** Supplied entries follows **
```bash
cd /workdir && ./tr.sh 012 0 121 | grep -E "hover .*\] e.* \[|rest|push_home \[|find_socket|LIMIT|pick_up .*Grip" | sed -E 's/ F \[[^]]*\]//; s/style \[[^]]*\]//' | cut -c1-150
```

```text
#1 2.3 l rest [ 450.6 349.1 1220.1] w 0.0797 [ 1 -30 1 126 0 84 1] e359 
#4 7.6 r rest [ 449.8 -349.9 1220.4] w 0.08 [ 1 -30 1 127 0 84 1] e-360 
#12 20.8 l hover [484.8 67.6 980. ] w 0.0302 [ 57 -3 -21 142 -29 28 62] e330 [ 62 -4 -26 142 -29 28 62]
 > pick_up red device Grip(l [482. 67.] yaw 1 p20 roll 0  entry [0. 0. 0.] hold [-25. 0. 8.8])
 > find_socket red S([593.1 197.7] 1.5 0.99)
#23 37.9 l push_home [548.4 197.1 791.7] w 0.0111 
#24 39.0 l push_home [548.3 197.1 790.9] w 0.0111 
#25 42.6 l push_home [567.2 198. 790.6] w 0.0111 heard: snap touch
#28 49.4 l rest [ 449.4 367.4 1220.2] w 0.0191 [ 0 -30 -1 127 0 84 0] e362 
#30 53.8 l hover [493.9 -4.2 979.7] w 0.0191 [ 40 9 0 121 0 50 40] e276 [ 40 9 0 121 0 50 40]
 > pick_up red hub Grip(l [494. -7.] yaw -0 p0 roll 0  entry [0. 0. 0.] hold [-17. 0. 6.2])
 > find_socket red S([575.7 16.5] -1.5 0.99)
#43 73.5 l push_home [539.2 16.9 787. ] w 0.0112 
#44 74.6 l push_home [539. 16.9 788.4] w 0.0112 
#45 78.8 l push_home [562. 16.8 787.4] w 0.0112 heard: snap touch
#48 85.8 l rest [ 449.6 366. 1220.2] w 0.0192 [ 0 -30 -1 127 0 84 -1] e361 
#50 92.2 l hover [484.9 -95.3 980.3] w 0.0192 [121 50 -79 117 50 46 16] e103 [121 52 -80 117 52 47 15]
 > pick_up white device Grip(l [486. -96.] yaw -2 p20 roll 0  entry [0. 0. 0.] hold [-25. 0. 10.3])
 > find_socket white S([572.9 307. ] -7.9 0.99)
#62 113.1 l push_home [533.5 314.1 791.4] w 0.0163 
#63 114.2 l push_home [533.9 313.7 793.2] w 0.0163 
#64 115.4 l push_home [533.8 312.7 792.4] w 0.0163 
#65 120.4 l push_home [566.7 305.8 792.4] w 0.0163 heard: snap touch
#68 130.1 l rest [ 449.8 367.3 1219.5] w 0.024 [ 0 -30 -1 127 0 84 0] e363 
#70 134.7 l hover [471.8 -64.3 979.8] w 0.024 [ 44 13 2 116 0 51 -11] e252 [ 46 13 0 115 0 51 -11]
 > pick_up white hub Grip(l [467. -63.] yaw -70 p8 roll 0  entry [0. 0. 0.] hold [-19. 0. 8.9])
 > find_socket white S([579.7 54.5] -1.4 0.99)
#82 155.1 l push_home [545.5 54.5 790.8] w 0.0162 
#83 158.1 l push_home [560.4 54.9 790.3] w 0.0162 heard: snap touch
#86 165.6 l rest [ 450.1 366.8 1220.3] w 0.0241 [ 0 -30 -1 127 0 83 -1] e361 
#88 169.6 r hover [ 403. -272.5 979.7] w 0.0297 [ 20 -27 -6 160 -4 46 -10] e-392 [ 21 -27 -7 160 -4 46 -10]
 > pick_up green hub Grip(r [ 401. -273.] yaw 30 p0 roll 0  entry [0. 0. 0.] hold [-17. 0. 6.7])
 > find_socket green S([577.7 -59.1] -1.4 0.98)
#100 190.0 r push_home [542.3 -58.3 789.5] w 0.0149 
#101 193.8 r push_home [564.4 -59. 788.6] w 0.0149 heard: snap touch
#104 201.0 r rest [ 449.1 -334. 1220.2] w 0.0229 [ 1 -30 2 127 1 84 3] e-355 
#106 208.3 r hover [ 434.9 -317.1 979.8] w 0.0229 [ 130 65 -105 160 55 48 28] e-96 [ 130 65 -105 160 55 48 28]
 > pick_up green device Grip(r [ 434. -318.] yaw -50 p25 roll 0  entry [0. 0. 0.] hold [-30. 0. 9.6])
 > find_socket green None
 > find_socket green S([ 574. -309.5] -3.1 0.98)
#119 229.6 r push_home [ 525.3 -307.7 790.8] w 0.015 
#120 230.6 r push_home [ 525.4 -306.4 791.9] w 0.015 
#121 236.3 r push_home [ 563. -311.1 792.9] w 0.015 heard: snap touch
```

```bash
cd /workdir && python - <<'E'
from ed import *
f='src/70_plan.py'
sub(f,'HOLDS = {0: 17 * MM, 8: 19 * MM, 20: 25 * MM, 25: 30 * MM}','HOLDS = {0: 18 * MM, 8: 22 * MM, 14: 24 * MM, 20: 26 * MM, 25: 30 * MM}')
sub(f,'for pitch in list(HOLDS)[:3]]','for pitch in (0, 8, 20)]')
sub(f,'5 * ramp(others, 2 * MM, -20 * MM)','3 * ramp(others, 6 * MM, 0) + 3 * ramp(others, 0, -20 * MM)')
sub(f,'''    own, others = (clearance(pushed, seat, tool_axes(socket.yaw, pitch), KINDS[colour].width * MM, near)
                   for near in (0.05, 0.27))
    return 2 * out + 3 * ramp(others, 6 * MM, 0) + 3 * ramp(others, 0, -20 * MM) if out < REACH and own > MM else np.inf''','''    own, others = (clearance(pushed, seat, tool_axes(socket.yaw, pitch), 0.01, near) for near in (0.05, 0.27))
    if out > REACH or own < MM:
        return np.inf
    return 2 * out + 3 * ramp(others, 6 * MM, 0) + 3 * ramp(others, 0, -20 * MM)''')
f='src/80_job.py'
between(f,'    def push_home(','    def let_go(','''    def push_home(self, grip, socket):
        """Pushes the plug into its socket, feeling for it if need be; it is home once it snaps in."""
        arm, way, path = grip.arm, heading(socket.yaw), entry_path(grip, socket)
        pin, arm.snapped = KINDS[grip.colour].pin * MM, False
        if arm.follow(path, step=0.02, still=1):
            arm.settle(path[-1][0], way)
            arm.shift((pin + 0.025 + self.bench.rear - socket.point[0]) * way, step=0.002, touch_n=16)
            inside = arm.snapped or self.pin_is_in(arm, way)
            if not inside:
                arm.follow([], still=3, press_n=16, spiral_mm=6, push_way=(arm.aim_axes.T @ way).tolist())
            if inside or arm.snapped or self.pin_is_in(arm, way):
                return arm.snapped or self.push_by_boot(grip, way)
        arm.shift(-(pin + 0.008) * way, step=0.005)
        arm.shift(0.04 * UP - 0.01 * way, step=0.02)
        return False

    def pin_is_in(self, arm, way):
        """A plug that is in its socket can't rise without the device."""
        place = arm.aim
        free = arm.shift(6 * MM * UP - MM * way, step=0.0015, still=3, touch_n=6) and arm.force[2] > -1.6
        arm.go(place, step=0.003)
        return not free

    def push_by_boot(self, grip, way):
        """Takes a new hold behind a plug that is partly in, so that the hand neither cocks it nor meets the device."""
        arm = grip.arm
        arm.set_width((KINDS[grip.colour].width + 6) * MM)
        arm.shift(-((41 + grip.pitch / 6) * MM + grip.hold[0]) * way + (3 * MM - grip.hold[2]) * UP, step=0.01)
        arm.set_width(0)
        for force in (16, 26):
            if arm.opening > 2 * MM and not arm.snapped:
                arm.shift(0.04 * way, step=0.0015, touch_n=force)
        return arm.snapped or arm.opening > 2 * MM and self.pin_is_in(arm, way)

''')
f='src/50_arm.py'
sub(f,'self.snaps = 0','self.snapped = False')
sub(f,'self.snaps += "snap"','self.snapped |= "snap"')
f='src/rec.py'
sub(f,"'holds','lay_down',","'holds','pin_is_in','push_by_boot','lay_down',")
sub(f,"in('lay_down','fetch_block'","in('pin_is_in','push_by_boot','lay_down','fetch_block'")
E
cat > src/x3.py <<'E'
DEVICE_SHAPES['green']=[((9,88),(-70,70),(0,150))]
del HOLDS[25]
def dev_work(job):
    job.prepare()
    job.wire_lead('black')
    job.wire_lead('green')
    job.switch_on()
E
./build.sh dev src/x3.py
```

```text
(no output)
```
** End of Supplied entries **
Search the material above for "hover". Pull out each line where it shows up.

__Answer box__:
cd /workdir && ./tr.sh 012 0 121 | grep -E "hover .*\] e.* \[|rest|push_home \[|find_socket|LIMIT|pick_up .*Grip" | sed -E 's/ F \[[^]]*\]//; s/style \[[^]]*\]//' | cut -c1-150
#12 20.8 l hover [484.8 67.6 980. ] w 0.0302 [ 57 -3 -21 142 -29 28 62] e330 [ 62 -4 -26 142 -29 28 62]
#30 53.8 l hover [493.9 -4.2 979.7] w 0.0191 [ 40 9 0 121 0 50 40] e276 [ 40 9 0 121 0 50 40]
#50 92.2 l hover [484.9 -95.3 980.3] w 0.0192 [121 50 -79 117 50 46 16] e103 [121 52 -80 117 52 47 15]
#70 134.7 l hover [471.8 -64.3 979.8] w 0.024 [ 44 13 2 116 0 51 -11] e252 [ 46 13 0 115 0 51 -11]
#88 169.6 r hover [ 403. -272.5 979.7] w 0.0297 [ 20 -27 -6 160 -4 46 -10] e-392 [ 21 -27 -7 160 -4 46 -10]
#106 208.3 r hover [ 434.9 -317.1 979.8] w 0.0229 [ 130 65 -105 160 55 48 28] e-96 [ 130 65 -105 160 55 48 28]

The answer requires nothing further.